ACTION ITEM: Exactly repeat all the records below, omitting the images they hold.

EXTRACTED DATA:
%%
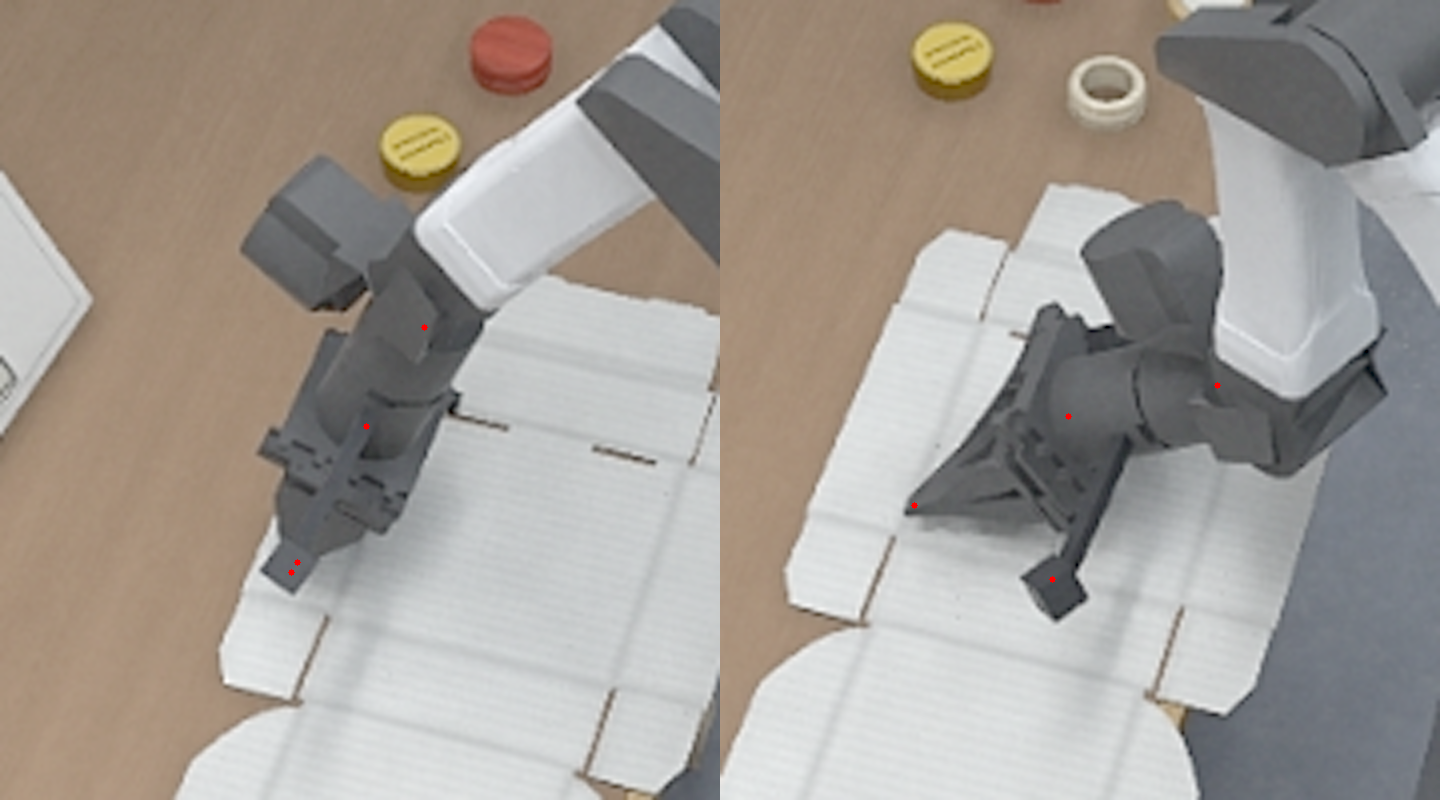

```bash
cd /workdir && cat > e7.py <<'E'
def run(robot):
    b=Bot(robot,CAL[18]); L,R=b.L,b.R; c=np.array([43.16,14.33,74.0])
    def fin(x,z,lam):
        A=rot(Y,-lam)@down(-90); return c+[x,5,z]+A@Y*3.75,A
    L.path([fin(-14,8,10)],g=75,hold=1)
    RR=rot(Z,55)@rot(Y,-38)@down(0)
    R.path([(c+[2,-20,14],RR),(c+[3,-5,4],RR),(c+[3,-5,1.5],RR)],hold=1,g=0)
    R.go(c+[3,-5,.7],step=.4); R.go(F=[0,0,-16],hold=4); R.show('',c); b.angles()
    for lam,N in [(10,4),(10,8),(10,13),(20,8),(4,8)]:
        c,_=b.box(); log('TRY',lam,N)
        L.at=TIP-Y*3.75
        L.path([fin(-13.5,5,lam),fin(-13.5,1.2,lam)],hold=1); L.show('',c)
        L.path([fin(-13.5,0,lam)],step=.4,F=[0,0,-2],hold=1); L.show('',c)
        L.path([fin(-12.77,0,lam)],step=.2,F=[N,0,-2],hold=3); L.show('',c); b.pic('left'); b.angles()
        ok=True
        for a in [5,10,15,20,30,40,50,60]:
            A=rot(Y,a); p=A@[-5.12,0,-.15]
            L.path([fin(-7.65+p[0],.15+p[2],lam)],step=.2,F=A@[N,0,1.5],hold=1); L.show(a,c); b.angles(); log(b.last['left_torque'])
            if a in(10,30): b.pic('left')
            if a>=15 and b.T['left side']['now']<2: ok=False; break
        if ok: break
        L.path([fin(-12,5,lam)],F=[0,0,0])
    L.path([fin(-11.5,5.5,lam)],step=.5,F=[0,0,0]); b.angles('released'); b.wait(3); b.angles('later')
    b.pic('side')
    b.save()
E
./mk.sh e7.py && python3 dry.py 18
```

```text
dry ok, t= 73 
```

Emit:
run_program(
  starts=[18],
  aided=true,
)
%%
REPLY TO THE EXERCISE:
```bash
cd /workdir && cat > e7.py <<'E'
def run(robot):
    b=Bot(robot,CAL[18]); L,R=b.L,b.R; c=np.array([43.16,14.33,74.0])
    def fin(x,z,lam):
        A=rot(Y,-lam)@down(-90); return c+[x,5,z]+A@Y*3.75,A
    L.path([fin(-14,8,10)],g=75,hold=1)
    RR=rot(Z,55)@rot(Y,-38)@down(0)
    R.path([(c+[2,-20,14],RR),(c+[3,-5,4],RR),(c+[3,-5,1.5],RR)],hold=1,g=0)
    R.go(c+[3,-5,.7],step=.4); R.go(F=[0,0,-16],hold=4); R.show('',c); b.angles()
    for lam,N in [(10,4),(10,8),(10,13),(20,8),(4,8)]:
        c,_=b.box(); log('TRY',lam,N)
        L.at=TIP-Y*3.75
        L.path([fin(-13.5,5,lam),fin(-13.5,1.2,lam)],hold=1); L.show('',c)
        L.path([fin(-13.5,0,lam)],step=.4,F=[0,0,-2],hold=1); L.show('',c)
        L.path([fin(-12.77,0,lam)],step=.2,F=[N,0,-2],hold=3); L.show('',c); b.pic('left'); b.angles()
        ok=True
        for a in [5,10,15,20,30,40,50,60]:
            A=rot(Y,a); p=A@[-5.12,0,-.15]
            L.path([fin(-7.65+p[0],.15+p[2],lam)],step=.2,F=A@[N,0,1.5],hold=1); L.show(a,c); b.angles(); log(b.last['left_torque'])
            if a in(10,30): b.pic('left')
            if a>=15 and b.T['left side']['now']<2: ok=False; break
        if ok: break
        L.path([fin(-12,5,lam)],F=[0,0,0])
    L.path([fin(-11.5,5.5,lam)],step=.5,F=[0,0,0]); b.angles('released'); b.wait(3); b.angles('later')
    b.pic('side')
    b.save()
E
./mk.sh e7.py && python3 dry.py 18
```

```text
dry ok, t= 73 
```

Emit:
run_program(
  starts=[18],
  aided=true,
)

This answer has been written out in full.